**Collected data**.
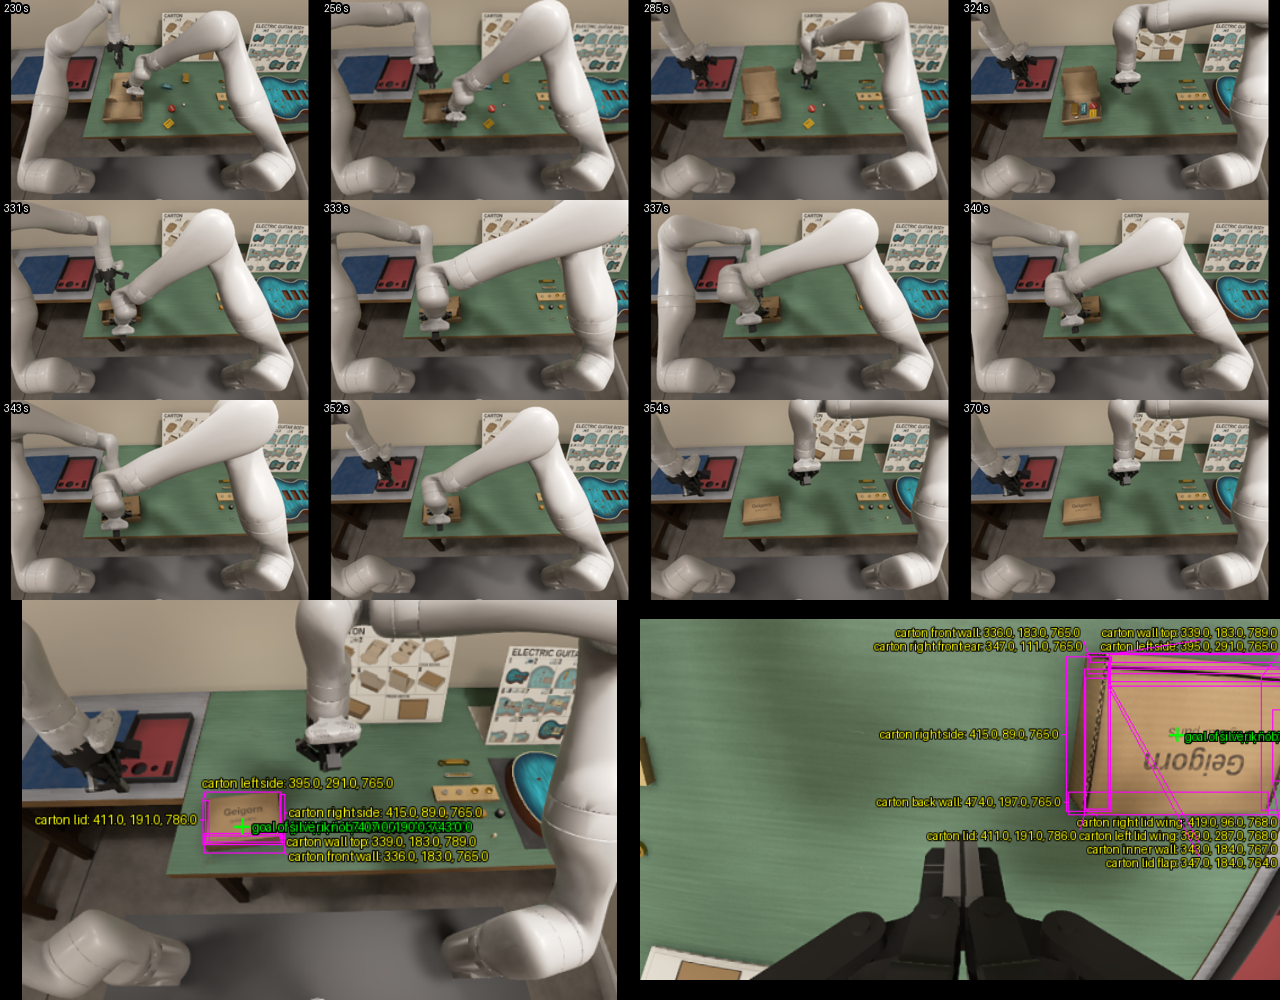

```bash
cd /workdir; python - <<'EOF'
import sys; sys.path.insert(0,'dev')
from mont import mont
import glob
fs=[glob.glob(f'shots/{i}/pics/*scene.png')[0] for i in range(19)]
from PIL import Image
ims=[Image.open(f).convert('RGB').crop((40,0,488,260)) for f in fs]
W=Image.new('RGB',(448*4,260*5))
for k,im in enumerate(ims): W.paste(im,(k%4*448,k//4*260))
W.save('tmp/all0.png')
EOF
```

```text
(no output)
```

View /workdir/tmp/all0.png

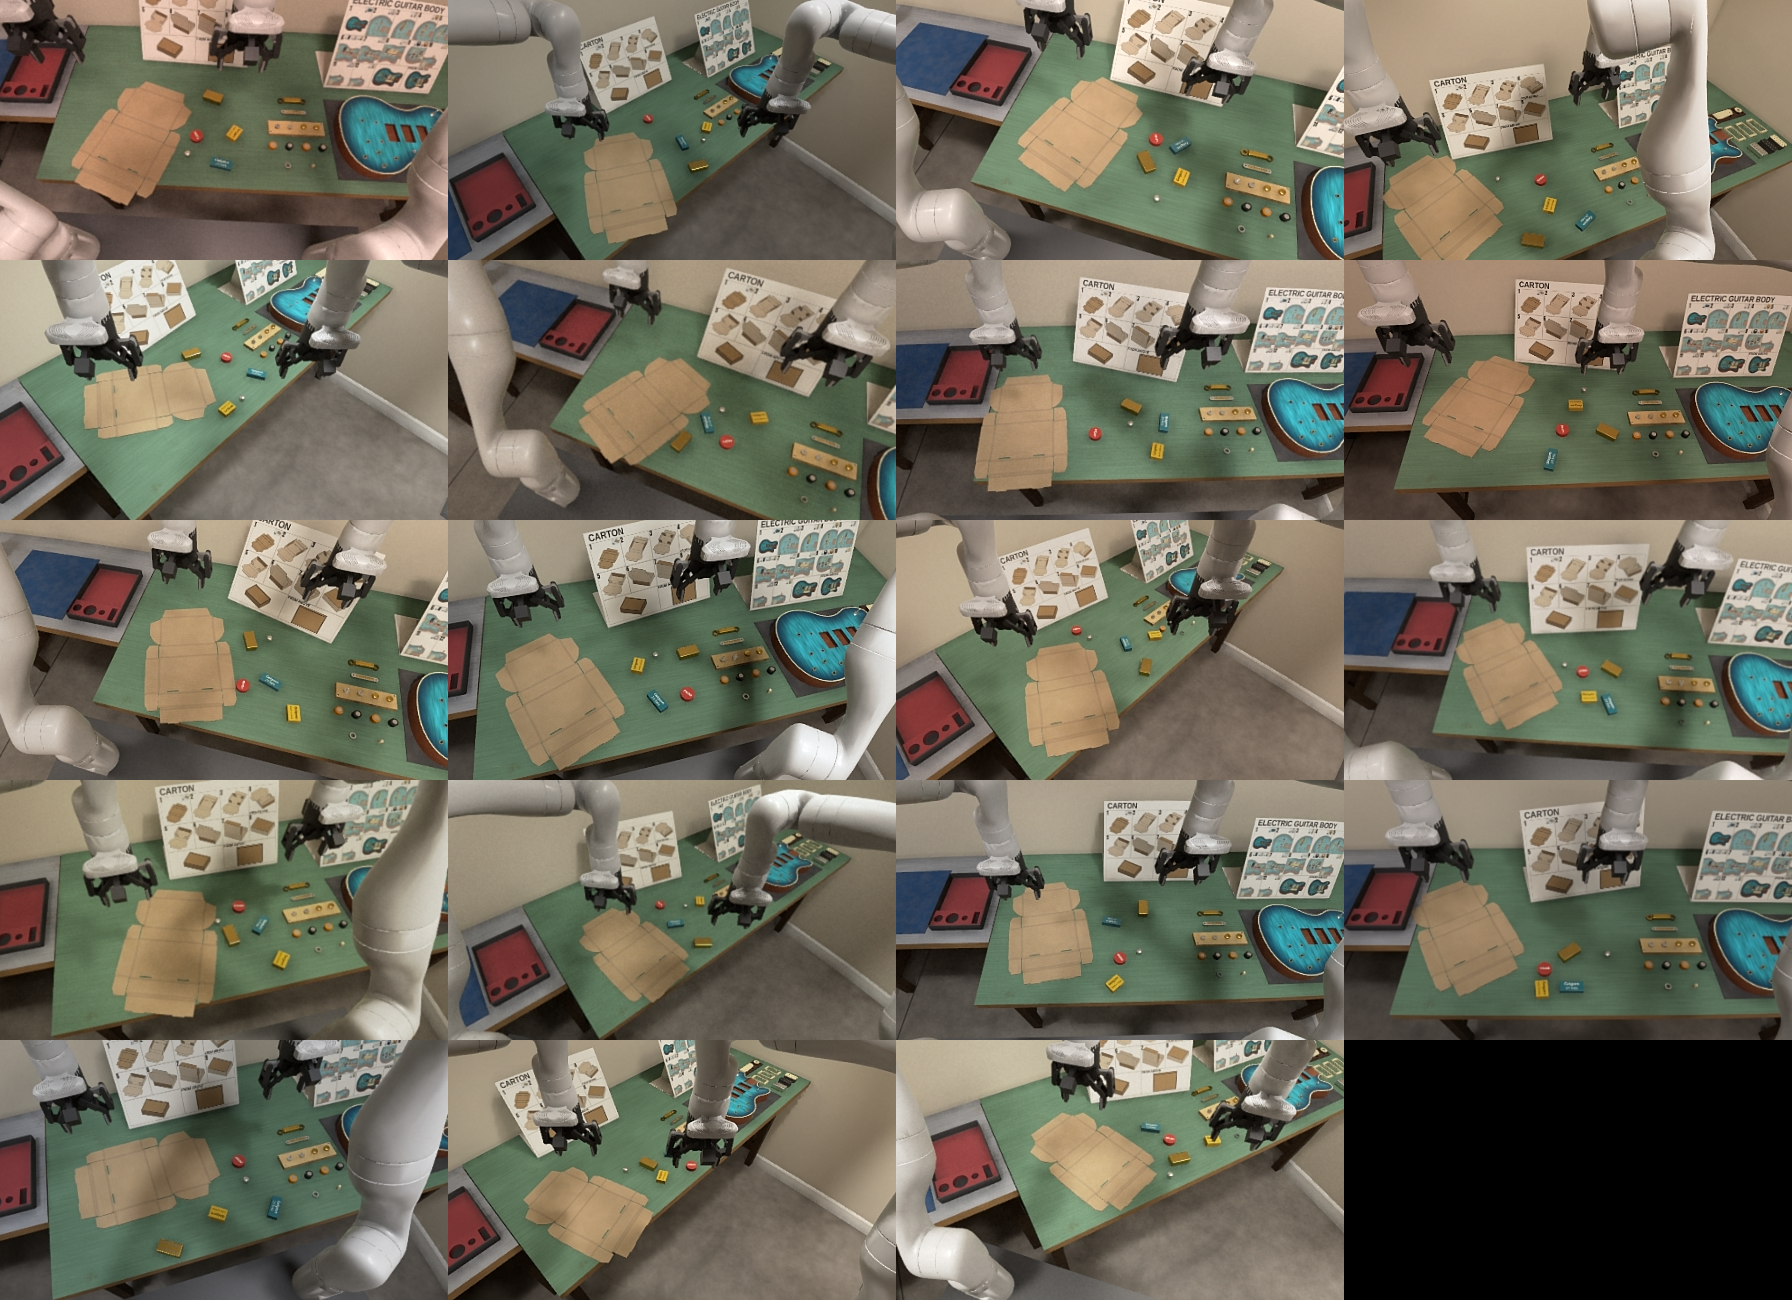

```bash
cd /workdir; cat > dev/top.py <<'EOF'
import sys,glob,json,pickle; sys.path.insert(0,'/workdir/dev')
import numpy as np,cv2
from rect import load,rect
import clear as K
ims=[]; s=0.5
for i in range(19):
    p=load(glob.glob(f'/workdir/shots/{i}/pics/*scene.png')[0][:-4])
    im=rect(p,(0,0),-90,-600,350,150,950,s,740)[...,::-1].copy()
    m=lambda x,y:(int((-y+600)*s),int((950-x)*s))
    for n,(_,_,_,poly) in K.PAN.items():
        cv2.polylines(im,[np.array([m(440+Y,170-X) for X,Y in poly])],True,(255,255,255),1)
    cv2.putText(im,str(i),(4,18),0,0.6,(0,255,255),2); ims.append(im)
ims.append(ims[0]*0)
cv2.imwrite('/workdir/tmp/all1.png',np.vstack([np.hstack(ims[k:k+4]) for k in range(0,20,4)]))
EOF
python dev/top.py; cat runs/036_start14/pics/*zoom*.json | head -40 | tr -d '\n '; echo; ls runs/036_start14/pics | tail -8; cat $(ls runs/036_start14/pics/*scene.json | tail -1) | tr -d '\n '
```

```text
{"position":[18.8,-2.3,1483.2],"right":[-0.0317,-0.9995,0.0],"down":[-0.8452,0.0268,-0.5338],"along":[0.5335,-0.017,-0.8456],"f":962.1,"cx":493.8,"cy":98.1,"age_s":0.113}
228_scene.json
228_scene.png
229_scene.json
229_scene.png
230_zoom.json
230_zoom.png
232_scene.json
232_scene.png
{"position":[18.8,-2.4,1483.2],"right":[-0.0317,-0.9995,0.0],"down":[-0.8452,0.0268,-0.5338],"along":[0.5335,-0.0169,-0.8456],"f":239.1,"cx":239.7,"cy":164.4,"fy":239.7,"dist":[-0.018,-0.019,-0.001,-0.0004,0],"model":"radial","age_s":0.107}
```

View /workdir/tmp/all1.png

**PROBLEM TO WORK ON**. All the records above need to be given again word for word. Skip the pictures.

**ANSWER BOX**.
```bash
cd /workdir; python - <<'EOF'
import sys; sys.path.insert(0,'dev')
from mont import mont
import glob
fs=[glob.glob(f'shots/{i}/pics/*scene.png')[0] for i in range(19)]
from PIL import Image
ims=[Image.open(f).convert('RGB').crop((40,0,488,260)) for f in fs]
W=Image.new('RGB',(448*4,260*5))
for k,im in enumerate(ims): W.paste(im,(k%4*448,k//4*260))
W.save('tmp/all0.png')
EOF
```

```text
(no output)
```

View /workdir/tmp/all0.png


```bash
cd /workdir; cat > dev/top.py <<'EOF'
import sys,glob,json,pickle; sys.path.insert(0,'/workdir/dev')
import numpy as np,cv2
from rect import load,rect
import clear as K
ims=[]; s=0.5
for i in range(19):
    p=load(glob.glob(f'/workdir/shots/{i}/pics/*scene.png')[0][:-4])
    im=rect(p,(0,0),-90,-600,350,150,950,s,740)[...,::-1].copy()
    m=lambda x,y:(int((-y+600)*s),int((950-x)*s))
    for n,(_,_,_,poly) in K.PAN.items():
        cv2.polylines(im,[np.array([m(440+Y,170-X) for X,Y in poly])],True,(255,255,255),1)
    cv2.putText(im,str(i),(4,18),0,0.6,(0,255,255),2); ims.append(im)
ims.append(ims[0]*0)
cv2.imwrite('/workdir/tmp/all1.png',np.vstack([np.hstack(ims[k:k+4]) for k in range(0,20,4)]))
EOF
python dev/top.py; cat runs/036_start14/pics/*zoom*.json | head -40 | tr -d '\n '; echo; ls runs/036_start14/pics | tail -8; cat $(ls runs/036_start14/pics/*scene.json | tail -1) | tr -d '\n '
```

```text
{"position":[18.8,-2.3,1483.2],"right":[-0.0317,-0.9995,0.0],"down":[-0.8452,0.0268,-0.5338],"along":[0.5335,-0.017,-0.8456],"f":962.1,"cx":493.8,"cy":98.1,"age_s":0.113}
228_scene.json
228_scene.png
229_scene.json
229_scene.png
230_zoom.json
230_zoom.png
232_scene.json
232_scene.png
{"position":[18.8,-2.4,1483.2],"right":[-0.0317,-0.9995,0.0],"down":[-0.8452,0.0268,-0.5338],"along":[0.5335,-0.0169,-0.8456],"f":239.1,"cx":239.7,"cy":164.4,"fy":239.7,"dist":[-0.018,-0.019,-0.001,-0.0004,0],"model":"radial","age_s":0.107}
```

View /workdir/tmp/all1.png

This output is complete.